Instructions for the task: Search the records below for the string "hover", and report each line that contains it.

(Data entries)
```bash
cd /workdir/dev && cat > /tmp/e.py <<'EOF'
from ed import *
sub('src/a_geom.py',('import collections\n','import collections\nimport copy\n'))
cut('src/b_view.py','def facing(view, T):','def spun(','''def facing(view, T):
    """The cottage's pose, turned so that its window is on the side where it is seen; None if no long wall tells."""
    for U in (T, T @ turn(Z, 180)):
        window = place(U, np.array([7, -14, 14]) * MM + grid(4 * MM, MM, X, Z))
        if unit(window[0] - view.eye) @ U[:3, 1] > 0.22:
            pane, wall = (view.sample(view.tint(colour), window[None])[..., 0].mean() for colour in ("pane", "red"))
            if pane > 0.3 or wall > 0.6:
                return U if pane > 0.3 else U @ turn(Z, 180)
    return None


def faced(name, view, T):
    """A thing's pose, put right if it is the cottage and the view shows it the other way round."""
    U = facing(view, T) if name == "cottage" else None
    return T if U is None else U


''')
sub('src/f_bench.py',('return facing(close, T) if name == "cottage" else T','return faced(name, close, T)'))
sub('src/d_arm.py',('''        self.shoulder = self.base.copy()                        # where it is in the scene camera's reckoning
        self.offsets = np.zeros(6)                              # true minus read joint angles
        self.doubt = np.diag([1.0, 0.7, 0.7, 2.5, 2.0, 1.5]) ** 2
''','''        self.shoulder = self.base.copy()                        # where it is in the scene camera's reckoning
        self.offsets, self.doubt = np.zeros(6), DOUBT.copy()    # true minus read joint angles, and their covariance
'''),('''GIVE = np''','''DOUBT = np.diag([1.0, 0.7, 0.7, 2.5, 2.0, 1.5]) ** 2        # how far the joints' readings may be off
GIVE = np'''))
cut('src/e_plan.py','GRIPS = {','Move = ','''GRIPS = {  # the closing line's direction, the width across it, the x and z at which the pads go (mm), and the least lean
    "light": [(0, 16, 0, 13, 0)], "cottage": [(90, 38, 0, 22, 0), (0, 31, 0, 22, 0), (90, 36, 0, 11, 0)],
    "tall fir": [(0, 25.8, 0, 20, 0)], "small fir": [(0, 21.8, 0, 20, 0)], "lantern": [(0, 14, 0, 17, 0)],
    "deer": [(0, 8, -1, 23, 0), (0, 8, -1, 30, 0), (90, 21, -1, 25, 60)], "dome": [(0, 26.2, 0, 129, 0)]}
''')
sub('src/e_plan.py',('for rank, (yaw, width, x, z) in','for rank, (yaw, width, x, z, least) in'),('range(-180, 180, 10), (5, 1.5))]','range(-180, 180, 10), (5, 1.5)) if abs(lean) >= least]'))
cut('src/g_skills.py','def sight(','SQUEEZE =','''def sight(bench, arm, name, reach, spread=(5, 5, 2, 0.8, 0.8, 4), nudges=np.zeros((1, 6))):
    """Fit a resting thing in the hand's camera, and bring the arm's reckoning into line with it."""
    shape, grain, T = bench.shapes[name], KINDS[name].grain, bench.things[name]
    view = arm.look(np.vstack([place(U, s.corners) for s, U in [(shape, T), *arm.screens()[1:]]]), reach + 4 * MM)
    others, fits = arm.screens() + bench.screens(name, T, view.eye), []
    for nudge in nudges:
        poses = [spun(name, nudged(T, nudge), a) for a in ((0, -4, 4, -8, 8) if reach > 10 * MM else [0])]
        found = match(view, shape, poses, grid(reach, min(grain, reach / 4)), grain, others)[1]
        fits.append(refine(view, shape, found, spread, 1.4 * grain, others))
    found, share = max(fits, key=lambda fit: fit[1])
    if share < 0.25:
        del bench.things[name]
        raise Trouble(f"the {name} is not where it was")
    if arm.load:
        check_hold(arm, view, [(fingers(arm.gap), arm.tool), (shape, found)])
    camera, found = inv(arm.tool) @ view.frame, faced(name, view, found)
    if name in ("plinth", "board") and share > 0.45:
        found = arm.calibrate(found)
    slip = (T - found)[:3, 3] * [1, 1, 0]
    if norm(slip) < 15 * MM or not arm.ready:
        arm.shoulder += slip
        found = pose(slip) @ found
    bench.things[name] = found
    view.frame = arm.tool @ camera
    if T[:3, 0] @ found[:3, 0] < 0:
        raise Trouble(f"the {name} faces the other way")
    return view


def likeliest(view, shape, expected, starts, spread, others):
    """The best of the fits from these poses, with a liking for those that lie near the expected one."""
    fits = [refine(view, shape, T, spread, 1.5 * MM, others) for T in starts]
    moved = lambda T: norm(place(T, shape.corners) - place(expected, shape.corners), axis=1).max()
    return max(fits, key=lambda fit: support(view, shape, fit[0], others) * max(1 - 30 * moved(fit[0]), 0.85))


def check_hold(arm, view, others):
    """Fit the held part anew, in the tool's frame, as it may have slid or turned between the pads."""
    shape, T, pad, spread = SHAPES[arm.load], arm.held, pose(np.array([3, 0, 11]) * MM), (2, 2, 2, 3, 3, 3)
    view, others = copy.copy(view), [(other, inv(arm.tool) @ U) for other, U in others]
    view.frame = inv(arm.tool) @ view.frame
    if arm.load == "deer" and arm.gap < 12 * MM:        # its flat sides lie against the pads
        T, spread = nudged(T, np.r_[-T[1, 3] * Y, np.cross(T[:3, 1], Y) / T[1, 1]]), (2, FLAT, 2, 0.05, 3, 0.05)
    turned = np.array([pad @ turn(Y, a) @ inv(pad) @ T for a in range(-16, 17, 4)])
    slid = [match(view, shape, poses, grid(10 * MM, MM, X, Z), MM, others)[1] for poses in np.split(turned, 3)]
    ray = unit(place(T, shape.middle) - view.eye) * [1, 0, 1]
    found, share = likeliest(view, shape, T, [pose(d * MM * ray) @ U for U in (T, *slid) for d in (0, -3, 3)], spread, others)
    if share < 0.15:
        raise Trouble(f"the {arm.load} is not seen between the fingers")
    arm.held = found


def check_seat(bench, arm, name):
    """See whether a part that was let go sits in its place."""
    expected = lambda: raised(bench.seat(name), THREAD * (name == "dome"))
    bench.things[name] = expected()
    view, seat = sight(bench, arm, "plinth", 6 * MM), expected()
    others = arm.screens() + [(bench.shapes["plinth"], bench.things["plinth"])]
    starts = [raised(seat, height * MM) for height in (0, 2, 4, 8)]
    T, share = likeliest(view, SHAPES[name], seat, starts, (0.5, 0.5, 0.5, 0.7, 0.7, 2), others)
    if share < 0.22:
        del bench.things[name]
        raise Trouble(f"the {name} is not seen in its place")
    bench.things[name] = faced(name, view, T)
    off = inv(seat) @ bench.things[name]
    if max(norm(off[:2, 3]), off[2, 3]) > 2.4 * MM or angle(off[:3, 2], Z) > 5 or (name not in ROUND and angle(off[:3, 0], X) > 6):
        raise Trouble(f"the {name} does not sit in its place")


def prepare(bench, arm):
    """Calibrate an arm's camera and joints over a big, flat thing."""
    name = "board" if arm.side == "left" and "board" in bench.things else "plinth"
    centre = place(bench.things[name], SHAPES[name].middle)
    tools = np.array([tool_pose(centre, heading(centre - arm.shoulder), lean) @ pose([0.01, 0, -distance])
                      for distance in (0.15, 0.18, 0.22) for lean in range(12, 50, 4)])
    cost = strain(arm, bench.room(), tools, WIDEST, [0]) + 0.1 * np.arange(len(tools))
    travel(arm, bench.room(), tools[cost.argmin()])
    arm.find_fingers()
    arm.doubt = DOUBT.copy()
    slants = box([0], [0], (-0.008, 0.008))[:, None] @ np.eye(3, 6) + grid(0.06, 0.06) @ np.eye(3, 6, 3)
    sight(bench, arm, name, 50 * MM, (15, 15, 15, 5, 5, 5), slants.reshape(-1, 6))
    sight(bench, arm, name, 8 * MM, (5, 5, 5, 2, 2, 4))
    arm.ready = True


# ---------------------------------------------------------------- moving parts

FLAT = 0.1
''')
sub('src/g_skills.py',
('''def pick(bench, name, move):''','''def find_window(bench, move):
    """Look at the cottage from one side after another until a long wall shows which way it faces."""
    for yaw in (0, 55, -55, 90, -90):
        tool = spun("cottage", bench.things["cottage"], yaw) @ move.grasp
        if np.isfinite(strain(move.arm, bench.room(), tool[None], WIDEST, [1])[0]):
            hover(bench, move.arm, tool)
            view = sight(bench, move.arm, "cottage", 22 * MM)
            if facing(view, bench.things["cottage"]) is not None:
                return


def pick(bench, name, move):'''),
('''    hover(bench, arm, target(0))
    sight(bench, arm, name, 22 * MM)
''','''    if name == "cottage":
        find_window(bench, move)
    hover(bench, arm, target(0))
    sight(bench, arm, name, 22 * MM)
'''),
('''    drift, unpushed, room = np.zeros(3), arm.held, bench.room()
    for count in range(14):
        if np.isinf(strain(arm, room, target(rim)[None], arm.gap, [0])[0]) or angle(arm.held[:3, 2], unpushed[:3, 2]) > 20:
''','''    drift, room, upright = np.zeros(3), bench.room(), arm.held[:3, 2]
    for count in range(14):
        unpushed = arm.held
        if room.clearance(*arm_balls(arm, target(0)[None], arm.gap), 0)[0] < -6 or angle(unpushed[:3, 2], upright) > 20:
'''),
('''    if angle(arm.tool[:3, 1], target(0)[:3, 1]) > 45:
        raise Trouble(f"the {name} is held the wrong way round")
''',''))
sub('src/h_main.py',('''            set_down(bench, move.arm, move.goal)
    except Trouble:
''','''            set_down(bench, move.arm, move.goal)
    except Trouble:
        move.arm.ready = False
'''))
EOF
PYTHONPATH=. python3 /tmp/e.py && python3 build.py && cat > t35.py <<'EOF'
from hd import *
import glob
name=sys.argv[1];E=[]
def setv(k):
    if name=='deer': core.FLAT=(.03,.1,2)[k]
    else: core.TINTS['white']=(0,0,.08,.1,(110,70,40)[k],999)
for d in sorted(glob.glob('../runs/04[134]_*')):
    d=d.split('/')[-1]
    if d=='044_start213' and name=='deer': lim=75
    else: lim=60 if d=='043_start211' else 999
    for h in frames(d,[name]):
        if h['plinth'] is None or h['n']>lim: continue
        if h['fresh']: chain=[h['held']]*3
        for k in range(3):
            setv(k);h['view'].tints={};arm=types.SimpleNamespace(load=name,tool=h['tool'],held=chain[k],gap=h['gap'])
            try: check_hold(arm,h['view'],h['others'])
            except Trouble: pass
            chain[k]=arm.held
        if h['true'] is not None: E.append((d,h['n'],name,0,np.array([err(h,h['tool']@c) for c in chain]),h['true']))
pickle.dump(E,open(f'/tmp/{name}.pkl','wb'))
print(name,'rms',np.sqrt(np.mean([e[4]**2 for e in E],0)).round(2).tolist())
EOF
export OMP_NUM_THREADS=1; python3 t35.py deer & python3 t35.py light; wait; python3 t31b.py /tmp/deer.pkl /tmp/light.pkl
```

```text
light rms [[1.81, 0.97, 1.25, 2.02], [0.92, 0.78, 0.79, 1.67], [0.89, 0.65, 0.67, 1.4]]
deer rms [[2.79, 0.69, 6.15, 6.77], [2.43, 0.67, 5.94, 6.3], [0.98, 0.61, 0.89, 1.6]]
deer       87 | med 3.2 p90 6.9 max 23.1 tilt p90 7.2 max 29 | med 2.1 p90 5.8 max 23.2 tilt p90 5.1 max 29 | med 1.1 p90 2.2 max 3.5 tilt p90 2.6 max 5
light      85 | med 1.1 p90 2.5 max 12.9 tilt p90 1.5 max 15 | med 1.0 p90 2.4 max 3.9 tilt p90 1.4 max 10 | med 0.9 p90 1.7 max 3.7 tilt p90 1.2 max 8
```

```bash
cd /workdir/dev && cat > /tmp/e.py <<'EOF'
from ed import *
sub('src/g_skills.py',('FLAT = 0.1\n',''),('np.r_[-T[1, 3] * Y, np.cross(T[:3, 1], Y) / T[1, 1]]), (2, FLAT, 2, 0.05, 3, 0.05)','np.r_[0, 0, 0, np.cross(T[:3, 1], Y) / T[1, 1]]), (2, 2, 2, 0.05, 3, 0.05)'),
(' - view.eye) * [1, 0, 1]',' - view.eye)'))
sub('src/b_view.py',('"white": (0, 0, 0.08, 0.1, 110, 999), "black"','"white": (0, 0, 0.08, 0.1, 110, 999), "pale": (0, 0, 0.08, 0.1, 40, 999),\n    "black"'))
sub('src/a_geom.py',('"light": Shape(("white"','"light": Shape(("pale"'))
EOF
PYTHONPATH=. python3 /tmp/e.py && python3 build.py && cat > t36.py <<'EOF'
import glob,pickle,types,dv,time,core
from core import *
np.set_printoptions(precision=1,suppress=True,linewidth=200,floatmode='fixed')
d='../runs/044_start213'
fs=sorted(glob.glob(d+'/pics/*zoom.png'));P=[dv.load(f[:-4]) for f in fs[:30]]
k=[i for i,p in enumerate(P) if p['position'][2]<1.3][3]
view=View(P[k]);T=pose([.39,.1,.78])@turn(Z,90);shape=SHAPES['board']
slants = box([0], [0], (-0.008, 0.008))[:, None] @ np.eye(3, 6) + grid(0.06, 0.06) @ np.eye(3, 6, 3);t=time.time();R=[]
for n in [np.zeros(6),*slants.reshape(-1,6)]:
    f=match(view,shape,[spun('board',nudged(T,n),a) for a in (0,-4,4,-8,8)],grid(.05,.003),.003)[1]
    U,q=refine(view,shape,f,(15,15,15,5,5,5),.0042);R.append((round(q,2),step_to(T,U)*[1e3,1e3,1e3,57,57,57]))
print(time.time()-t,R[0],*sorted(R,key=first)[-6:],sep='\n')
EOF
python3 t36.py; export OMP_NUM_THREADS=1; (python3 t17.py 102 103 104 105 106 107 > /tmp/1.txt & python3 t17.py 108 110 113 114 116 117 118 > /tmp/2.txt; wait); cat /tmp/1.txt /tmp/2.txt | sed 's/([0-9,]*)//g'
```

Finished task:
            hover(bench, move.arm, tool)
('''    hover(bench, arm, target(0))
    hover(bench, arm, target(0))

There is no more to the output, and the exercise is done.